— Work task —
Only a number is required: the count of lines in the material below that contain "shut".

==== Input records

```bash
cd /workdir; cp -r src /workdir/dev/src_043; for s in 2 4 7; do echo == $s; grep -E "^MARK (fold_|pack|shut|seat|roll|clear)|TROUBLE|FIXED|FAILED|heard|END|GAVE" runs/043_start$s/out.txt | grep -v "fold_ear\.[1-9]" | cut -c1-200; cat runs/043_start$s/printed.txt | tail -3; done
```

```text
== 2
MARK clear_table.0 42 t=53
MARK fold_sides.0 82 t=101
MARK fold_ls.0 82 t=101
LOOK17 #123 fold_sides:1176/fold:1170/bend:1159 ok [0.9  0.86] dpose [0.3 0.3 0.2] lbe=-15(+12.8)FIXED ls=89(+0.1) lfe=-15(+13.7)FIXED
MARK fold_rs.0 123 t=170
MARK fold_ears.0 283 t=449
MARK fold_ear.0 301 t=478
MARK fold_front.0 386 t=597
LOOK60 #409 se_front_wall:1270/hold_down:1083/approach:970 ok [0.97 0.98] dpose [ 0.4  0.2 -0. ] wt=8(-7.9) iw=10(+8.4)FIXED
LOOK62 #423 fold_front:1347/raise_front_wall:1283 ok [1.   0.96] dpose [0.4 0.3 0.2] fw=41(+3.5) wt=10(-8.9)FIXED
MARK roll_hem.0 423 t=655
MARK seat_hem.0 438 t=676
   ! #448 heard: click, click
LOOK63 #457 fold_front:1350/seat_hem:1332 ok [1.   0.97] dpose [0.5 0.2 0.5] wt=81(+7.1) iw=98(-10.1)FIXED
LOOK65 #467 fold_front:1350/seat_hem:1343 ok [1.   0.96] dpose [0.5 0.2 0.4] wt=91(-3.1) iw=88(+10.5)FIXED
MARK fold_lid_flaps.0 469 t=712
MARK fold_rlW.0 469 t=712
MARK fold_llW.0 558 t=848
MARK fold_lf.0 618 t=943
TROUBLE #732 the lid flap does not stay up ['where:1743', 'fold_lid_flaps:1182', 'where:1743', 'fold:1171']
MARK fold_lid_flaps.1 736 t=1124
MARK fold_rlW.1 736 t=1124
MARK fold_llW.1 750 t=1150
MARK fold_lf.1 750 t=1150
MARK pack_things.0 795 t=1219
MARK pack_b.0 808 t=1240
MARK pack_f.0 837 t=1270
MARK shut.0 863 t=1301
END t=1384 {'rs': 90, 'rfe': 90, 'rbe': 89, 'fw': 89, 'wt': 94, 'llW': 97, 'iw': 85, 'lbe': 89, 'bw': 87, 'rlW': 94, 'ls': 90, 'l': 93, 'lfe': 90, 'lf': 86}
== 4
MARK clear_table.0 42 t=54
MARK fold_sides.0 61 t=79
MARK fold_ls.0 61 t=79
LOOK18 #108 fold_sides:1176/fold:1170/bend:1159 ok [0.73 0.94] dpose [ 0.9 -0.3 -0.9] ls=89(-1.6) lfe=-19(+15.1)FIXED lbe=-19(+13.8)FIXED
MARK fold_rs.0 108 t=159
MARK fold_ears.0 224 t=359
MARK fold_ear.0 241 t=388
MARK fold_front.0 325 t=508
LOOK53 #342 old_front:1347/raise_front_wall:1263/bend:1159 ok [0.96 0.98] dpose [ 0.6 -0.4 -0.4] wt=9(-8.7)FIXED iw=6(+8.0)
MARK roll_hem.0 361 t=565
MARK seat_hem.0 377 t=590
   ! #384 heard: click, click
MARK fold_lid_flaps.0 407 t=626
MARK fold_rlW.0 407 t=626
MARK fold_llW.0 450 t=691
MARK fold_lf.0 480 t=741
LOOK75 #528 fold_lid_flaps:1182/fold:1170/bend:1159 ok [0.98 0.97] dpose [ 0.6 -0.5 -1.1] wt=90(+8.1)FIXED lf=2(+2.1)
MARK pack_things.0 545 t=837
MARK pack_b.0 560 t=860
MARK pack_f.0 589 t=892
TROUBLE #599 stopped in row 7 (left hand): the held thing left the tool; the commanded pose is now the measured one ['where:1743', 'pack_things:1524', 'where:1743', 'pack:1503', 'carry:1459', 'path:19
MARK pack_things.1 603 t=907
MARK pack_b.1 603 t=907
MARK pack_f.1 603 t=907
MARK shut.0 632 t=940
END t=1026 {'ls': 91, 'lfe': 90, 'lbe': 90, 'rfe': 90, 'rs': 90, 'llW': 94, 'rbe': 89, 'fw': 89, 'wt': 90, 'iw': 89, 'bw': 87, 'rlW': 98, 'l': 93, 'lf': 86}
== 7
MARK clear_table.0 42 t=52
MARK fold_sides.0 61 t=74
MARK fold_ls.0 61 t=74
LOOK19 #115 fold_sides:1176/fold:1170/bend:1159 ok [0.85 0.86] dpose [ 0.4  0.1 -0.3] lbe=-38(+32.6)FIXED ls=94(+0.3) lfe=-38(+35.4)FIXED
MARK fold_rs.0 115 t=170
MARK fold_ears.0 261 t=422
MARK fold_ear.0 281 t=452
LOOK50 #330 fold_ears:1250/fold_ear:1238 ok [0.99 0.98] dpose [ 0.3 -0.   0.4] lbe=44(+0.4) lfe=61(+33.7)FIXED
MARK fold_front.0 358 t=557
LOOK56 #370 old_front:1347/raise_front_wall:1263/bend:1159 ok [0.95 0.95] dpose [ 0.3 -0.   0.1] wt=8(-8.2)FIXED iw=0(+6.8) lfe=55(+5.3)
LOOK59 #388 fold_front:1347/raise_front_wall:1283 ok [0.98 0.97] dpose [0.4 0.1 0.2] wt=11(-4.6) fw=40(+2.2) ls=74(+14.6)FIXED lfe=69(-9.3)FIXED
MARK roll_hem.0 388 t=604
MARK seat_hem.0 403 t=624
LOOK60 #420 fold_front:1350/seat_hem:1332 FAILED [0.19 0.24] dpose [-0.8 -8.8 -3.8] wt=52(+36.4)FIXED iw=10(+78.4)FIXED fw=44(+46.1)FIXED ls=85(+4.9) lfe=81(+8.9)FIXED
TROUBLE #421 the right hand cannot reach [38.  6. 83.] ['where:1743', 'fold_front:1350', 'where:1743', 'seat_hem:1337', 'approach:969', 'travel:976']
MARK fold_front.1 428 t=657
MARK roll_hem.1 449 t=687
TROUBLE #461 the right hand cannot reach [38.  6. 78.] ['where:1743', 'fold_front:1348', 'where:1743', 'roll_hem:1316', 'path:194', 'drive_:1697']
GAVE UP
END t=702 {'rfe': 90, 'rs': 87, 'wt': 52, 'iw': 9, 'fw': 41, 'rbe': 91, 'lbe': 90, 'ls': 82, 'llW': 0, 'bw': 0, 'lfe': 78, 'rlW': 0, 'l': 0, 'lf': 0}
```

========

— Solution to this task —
3